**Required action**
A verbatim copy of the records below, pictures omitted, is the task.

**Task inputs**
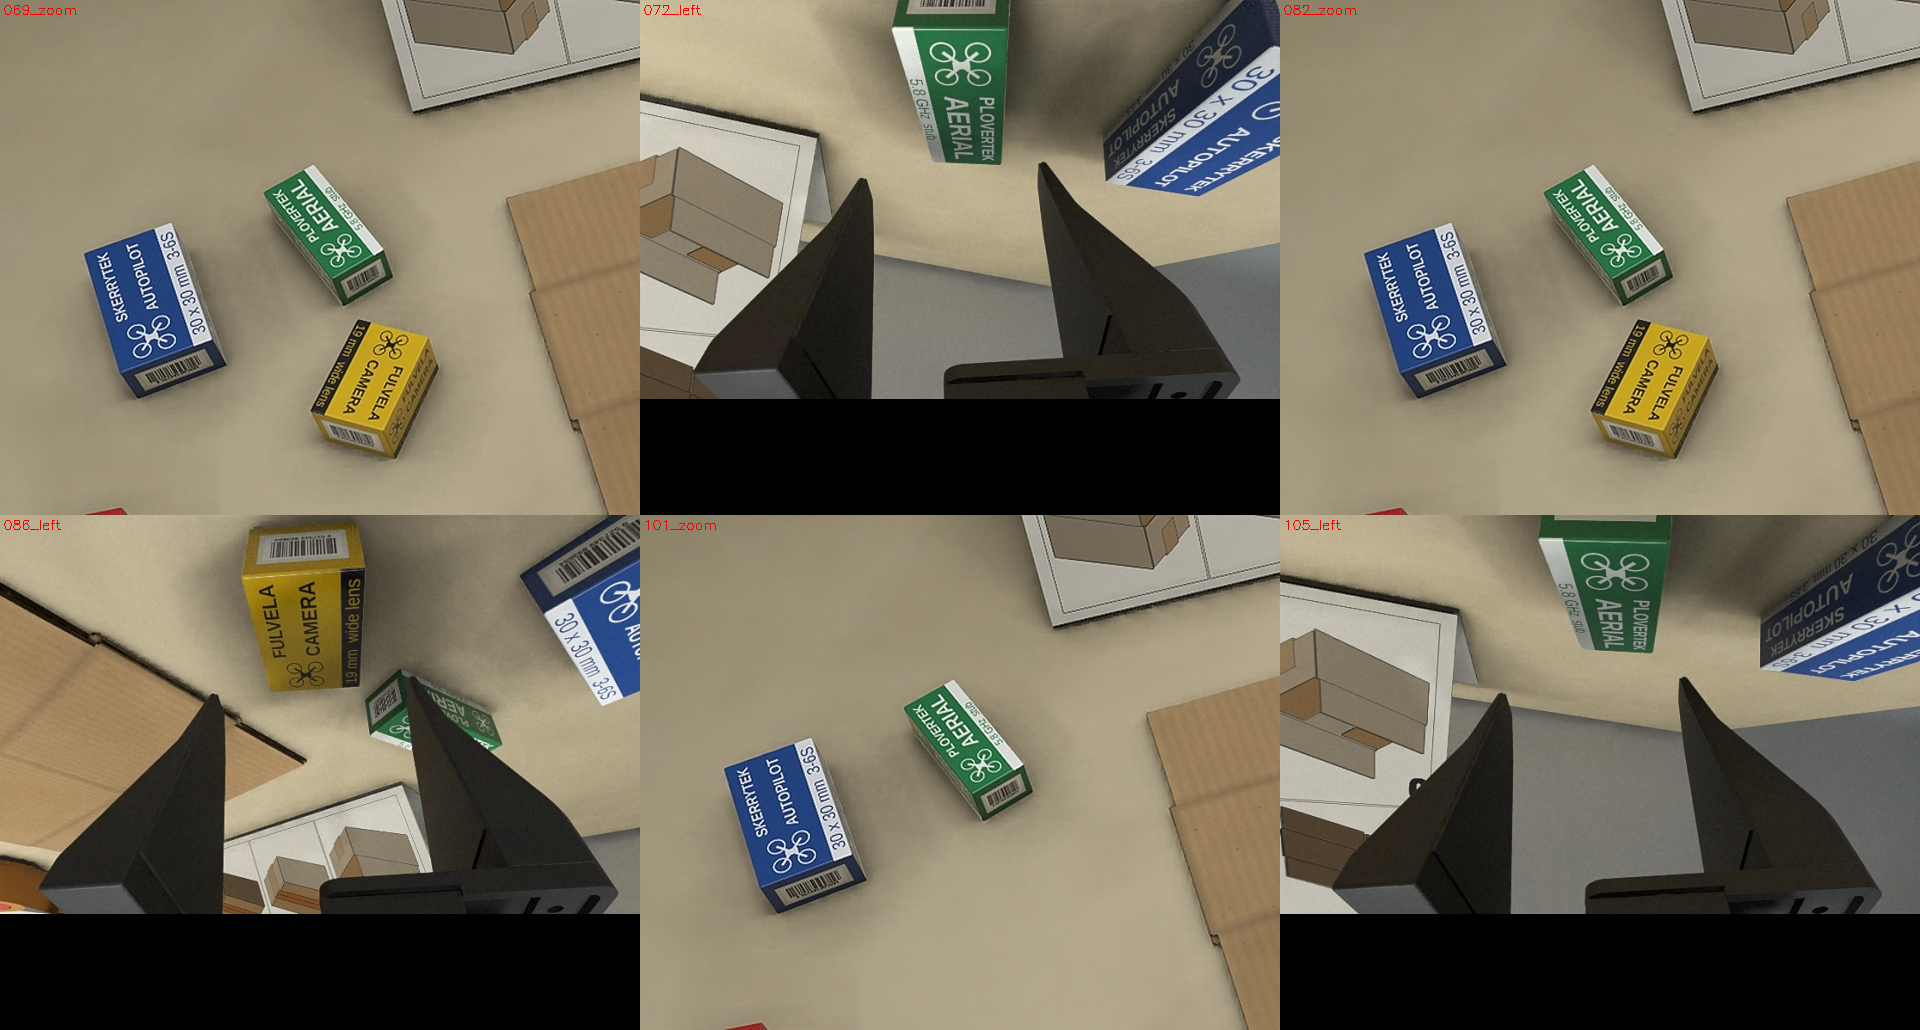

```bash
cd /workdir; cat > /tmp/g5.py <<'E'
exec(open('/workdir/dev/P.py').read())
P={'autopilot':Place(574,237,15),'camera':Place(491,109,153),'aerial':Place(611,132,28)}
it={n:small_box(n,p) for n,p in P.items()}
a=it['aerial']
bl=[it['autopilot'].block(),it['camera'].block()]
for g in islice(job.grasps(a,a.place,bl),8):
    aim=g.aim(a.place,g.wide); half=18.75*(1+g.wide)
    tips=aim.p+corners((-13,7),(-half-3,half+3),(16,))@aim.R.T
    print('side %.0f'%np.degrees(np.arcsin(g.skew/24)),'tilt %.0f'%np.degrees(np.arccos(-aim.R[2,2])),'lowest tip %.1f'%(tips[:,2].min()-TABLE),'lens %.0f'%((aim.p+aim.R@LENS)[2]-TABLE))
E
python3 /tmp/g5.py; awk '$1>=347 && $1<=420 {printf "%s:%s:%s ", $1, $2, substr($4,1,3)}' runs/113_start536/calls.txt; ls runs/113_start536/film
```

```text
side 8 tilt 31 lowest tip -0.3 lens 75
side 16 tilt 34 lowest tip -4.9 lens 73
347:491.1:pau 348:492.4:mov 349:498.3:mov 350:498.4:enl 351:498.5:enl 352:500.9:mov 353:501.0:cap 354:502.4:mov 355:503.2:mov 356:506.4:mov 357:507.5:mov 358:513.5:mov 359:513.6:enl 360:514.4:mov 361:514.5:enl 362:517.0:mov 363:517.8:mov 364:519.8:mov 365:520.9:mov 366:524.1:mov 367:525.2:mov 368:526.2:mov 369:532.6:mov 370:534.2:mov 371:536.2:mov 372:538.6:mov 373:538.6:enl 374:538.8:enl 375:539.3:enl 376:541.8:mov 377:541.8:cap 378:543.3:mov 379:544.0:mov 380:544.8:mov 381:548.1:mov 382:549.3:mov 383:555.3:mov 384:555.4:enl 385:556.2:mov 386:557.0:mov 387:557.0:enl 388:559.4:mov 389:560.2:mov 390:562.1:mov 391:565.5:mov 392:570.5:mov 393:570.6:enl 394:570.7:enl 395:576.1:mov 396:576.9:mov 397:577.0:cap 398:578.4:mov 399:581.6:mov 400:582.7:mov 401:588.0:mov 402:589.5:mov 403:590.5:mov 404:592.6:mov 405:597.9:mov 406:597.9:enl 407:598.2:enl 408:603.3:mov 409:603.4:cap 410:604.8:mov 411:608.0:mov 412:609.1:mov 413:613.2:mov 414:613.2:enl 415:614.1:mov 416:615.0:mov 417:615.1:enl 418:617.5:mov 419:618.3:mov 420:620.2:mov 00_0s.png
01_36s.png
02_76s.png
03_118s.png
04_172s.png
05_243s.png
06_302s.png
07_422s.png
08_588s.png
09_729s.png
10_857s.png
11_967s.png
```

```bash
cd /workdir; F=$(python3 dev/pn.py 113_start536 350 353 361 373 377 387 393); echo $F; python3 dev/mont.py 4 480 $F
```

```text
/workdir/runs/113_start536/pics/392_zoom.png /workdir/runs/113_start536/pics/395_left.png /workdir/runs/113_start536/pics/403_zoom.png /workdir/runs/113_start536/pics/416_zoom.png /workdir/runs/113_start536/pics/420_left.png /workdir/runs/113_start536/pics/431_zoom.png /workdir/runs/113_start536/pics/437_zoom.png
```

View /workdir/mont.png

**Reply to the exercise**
```bash
cd /workdir; cat > /tmp/g5.py <<'E'
exec(open('/workdir/dev/P.py').read())
P={'autopilot':Place(574,237,15),'camera':Place(491,109,153),'aerial':Place(611,132,28)}
it={n:small_box(n,p) for n,p in P.items()}
a=it['aerial']
bl=[it['autopilot'].block(),it['camera'].block()]
for g in islice(job.grasps(a,a.place,bl),8):
    aim=g.aim(a.place,g.wide); half=18.75*(1+g.wide)
    tips=aim.p+corners((-13,7),(-half-3,half+3),(16,))@aim.R.T
    print('side %.0f'%np.degrees(np.arcsin(g.skew/24)),'tilt %.0f'%np.degrees(np.arccos(-aim.R[2,2])),'lowest tip %.1f'%(tips[:,2].min()-TABLE),'lens %.0f'%((aim.p+aim.R@LENS)[2]-TABLE))
E
python3 /tmp/g5.py; awk '$1>=347 && $1<=420 {printf "%s:%s:%s ", $1, $2, substr($4,1,3)}' runs/113_start536/calls.txt; ls runs/113_start536/film
```

```text
side 8 tilt 31 lowest tip -0.3 lens 75
side 16 tilt 34 lowest tip -4.9 lens 73
347:491.1:pau 348:492.4:mov 349:498.3:mov 350:498.4:enl 351:498.5:enl 352:500.9:mov 353:501.0:cap 354:502.4:mov 355:503.2:mov 356:506.4:mov 357:507.5:mov 358:513.5:mov 359:513.6:enl 360:514.4:mov 361:514.5:enl 362:517.0:mov 363:517.8:mov 364:519.8:mov 365:520.9:mov 366:524.1:mov 367:525.2:mov 368:526.2:mov 369:532.6:mov 370:534.2:mov 371:536.2:mov 372:538.6:mov 373:538.6:enl 374:538.8:enl 375:539.3:enl 376:541.8:mov 377:541.8:cap 378:543.3:mov 379:544.0:mov 380:544.8:mov 381:548.1:mov 382:549.3:mov 383:555.3:mov 384:555.4:enl 385:556.2:mov 386:557.0:mov 387:557.0:enl 388:559.4:mov 389:560.2:mov 390:562.1:mov 391:565.5:mov 392:570.5:mov 393:570.6:enl 394:570.7:enl 395:576.1:mov 396:576.9:mov 397:577.0:cap 398:578.4:mov 399:581.6:mov 400:582.7:mov 401:588.0:mov 402:589.5:mov 403:590.5:mov 404:592.6:mov 405:597.9:mov 406:597.9:enl 407:598.2:enl 408:603.3:mov 409:603.4:cap 410:604.8:mov 411:608.0:mov 412:609.1:mov 413:613.2:mov 414:613.2:enl 415:614.1:mov 416:615.0:mov 417:615.1:enl 418:617.5:mov 419:618.3:mov 420:620.2:mov 00_0s.png
01_36s.png
02_76s.png
03_118s.png
04_172s.png
05_243s.png
06_302s.png
07_422s.png
08_588s.png
09_729s.png
10_857s.png
11_967s.png
```

```bash
cd /workdir; F=$(python3 dev/pn.py 113_start536 350 353 361 373 377 387 393); echo $F; python3 dev/mont.py 4 480 $F
```

```text
/workdir/runs/113_start536/pics/392_zoom.png /workdir/runs/113_start536/pics/395_left.png /workdir/runs/113_start536/pics/403_zoom.png /workdir/runs/113_start536/pics/416_zoom.png /workdir/runs/113_start536/pics/420_left.png /workdir/runs/113_start536/pics/431_zoom.png /workdir/runs/113_start536/pics/437_zoom.png
```

View /workdir/mont.png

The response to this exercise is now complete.